Simulation-informed and data-driven design of bionic–TPMS composite structures via additive manufacturing

High-temperature robots face dual challenges of thermal protection and load-bearing under extreme conditions. Traditional thermo-mechanical coupled structures, due to their single-function design, fail to meet the demands of lightweighting and multi-functional integration. Bionic structures and triply periodic minimal surface (TPMS) structures each exhibit excellent mechanical and thermal performance, rendering them promising solutions to this challenge. However, integrate simulation-informed and data-driven methods to enable collaborative design of these two types of structures and provide precise guidance for configuration optimization remains a critical scientific challenge for their reliable application.
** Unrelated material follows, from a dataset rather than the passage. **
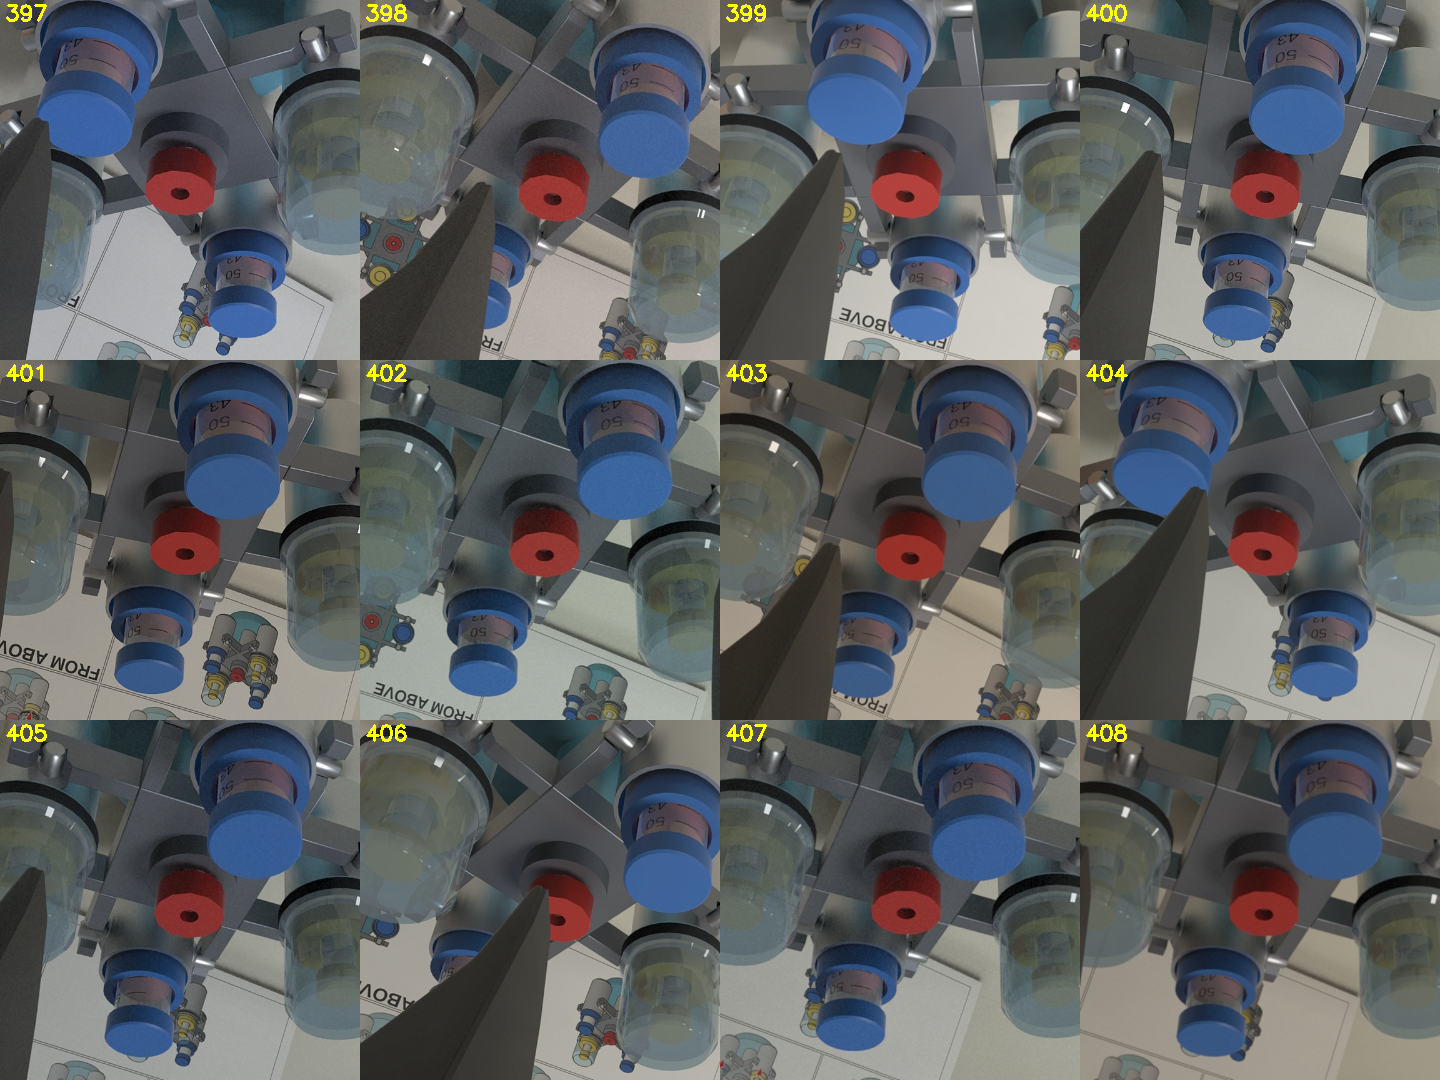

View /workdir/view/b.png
This study proposes a simulation-informed and data-driven collaborative optimization method that combines deep learning and physical simulation to construct a predictive model, and efficiently establishing a mapping relationship between structural parameters and performance responses. Simulation and experimental results show that the optimised structure achieves a 14.25% improvement in thermal shielding capacity, and a 44.85% increase in load-bearing capacity, significantly verifying the effectiveness of the proposed method. The proposed bionic–TPMS composite structure exhibits excellent thermo-mechanical coupled performance and holds promise for application in thermo-mechanical system design, offering new insights and theoretical support for the engineering application of high-temperature robots in extreme environments.